Computers in Human Behavior 22 (4), 771-89 (Jul 2006)
Attentive user interfaces are user interfaces that aim to support the user’s attentional capacities. By sensing the users’ attention for objects and people in their everyday environment, and by treating user attention as a limited resource, these interfaces avoid today’s ubiquitous patterns of interruption. Focusing upon attention as a central interaction channel allows development of more sociable methods of communication and repair with ubiquitous devices. Proposed methods are analogous to human turn taking in group communication. Turn taking improves the user’s ability to conduct foreground processing of conversations. Attentive user interfaces bridge the gap between the foreground and periphery of user activity in a similar fashion, allowing users to move smoothly in between.
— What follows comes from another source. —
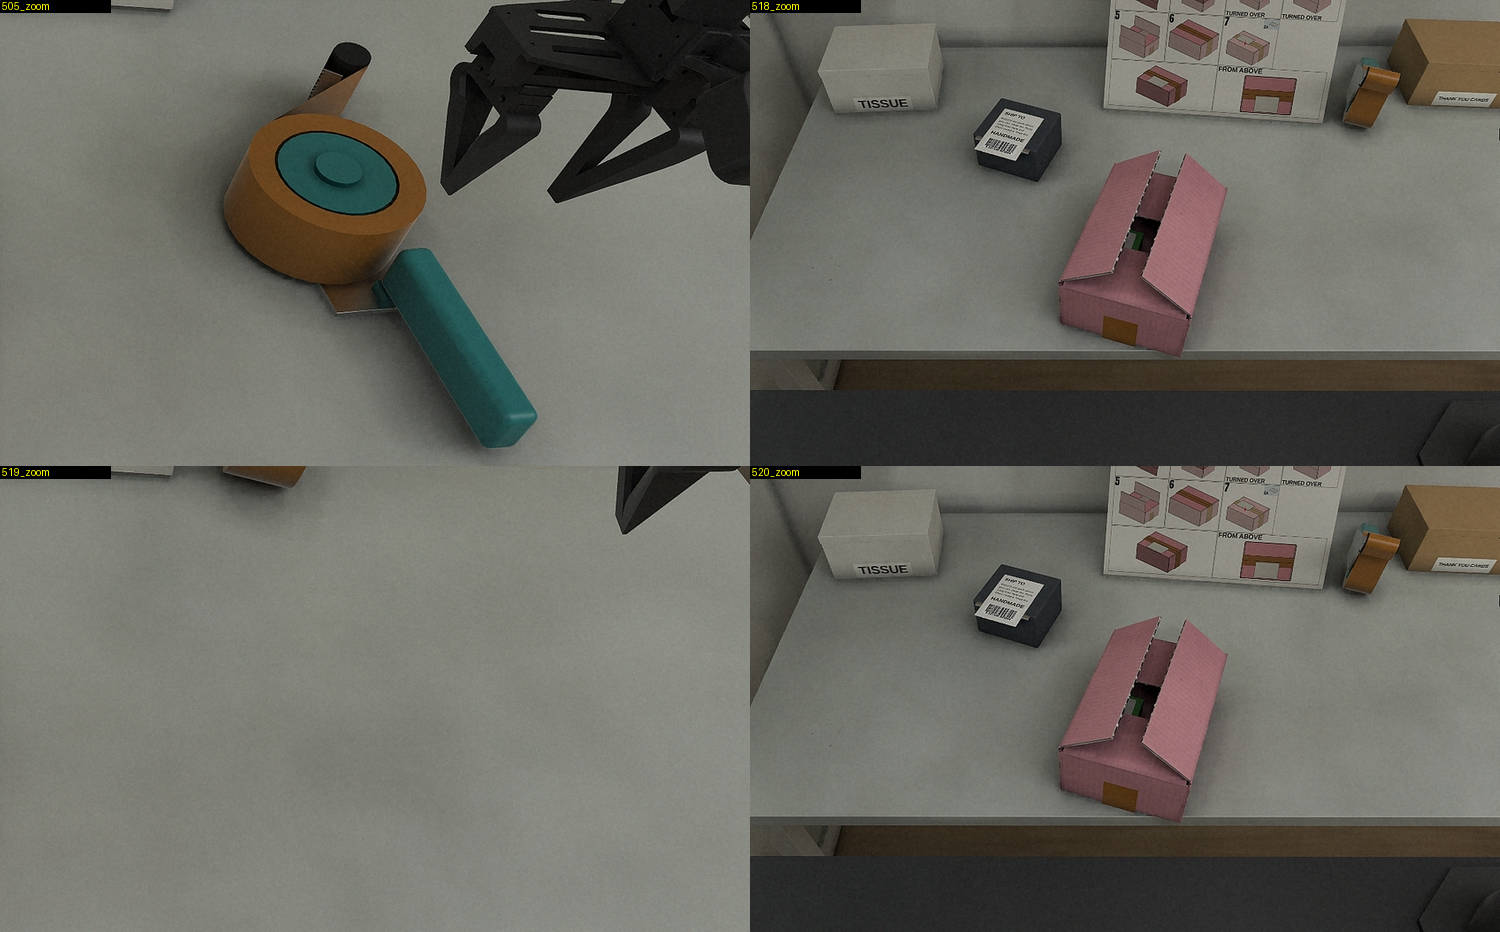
The work is focused on motivating the need for attentive user interfaces and on the practical implementation of some of them. In particular 4 different attentive interface are described based on eye tracking techniques (eye contact detection). The first solutions supports device control into the home environment by detecting eye contact, thus detecting the control context and providing only the needed interfaces. For example an attentive lamp is proposed which listens the on and off commands only when looked by the user. The second solution aims at improving attention detection by sensing physiological parameters such as ECG or EEG (more intrusive). The third solution is an attentive headset composed of a noise cancellation headset and two eye contact detectors. The headset cancels the surrounding noise except when the wearer is in eye contact with another person also wearing the same kind of headset, thus allowing communication. Eventually an attentive wall is described, built using a Liquid Crystal Window that is normally obscured and can become transparent when user attention is detected, thus allowing inter-cubicle communication.
 
A New Gaze-Based Interface for Environmental Control
Fangmin Shi, Alastair Gale, and Kevin Purdy
The paper describes a control interface that uses gaze tracking to enable severely disabled people to control electronic devices easily. Instead of offering a centralized interface, controllable by eye, the proposed system is able to detect the object laying in the user field of view and to present only those controls suitable for the identified device. Two possible implementation are investigated one using a head mounted tracker and the second using multiple remote trackers. The former solution is more accurate but has several drawbacks: the tracking apparatus has to be worn (becoming stressful for long periods of usage), the calibration shall be done at every new use session, i.e. each time the user wears the system, the system is very sensitive to bright lights and daylight and eventually the allowable range of movements is quite limited (around 50°). The latter is more complex to implement and less accurate, however it has several advantages as it only requires one calibration per user, it is not much sensible to light conditions and the range of acceptable head movements is wider that for the head-mounted one (170°). Home control is achieved by means of an X10 RF controller which interacts with X10 actuators distributed in the house environment. Unfortunately, this control network, although cheap, is very primitive and supports only very simple automation, thus limiting the possibility for a user to control its own home. As a solution, the authors suggest the adoption of more sophisticated networks such as insteon or z-wave.